The book is built around two classic combinatorial problems. The first is Ulam’s problem. For a permutation \(p\) of length \(n\), let \(X_n(p)\) denote the length of the longest increasing subsequence of \(p\). What can we say about the expectation, the variance, and in general, about the distribution of \(X_n\) as \(n\) goes to infinity?

The second problem is that of random tilings of the Aztec diamond. Let us consider the planar region of points \((x,y)\) that is defined by the inequality \(|x|+|y|\leq n+1\). Let us tile this region (called the Aztec diamond) with \(2\times 1\) dominoes, placed vertically or horizontally, so that they lie entirely within the region, and the corners have integer coordinates. It can be shown that the number of such tilings is \(2^{n(n+1)/2}\). The following result is even more interesting. Every tiling determines a partition of the Aztec diamond into five regions. The four “outer” or “polar” regions consist of tiles that line up with nearby tiles, and the “central” region, in which every horizontal tile touches a vertical tile and vice versa. Furthermore, if \(n\) is large enough, then for most tilings the central region becomes arbitrarily close to a circle of radius \(n/2\). In this book, a more general distribution of tilings is considered, one that generalizes the uniform distribution, and in that more general setup, the central circle becomes a central ellipse.

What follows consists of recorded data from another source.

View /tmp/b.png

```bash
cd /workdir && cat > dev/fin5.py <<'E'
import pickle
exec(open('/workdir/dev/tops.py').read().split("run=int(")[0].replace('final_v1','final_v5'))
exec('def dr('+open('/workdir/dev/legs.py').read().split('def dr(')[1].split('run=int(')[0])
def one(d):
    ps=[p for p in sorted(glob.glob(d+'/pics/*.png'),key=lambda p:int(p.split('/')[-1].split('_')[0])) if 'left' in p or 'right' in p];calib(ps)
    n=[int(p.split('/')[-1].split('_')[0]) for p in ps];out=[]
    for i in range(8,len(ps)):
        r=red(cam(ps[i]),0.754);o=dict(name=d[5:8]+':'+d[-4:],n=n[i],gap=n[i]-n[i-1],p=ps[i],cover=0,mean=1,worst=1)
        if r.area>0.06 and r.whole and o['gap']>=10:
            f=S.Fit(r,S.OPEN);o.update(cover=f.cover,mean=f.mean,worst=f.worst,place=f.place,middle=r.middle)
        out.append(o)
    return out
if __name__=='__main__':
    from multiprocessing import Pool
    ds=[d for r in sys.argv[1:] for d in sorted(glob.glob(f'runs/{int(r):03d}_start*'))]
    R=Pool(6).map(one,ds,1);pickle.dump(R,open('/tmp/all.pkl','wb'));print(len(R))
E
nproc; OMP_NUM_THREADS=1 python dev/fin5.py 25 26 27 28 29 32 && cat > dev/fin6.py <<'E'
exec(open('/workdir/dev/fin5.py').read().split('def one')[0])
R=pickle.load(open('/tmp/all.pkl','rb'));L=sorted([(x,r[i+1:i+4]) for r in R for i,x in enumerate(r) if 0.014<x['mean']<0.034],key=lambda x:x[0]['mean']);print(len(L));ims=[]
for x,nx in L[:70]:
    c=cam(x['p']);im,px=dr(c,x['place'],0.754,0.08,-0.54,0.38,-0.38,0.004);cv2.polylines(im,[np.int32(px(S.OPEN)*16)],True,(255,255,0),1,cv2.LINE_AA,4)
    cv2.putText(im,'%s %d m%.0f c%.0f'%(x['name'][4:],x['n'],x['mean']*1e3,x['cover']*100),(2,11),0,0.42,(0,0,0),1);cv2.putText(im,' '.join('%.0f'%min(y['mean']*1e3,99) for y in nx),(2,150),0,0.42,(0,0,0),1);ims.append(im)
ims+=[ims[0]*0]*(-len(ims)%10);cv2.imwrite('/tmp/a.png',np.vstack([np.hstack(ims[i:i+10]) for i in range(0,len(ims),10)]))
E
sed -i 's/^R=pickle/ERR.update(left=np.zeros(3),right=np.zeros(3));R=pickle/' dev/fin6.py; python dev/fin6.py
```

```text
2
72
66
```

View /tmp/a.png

After introducing these two fascinating problems, the authors show how to translate them into the theory of random matrices, and how several properties of the mentioned objects can be studied through analyzing eigenvalues of random matrices. The tools get very deep and diverse: symmetric functions, algebraic combinatorics, measure theory, complex analysis, orthogonal polynomials, Brownian motion, to name a few.

The book covers exciting results, and has a wealth of information. The authors state that a reader with two-three years of graduate school can learn the subject directly from the text. This reviewer agrees, if the reader has two-three years of experience in *each* of the areas from which the authors take their tools.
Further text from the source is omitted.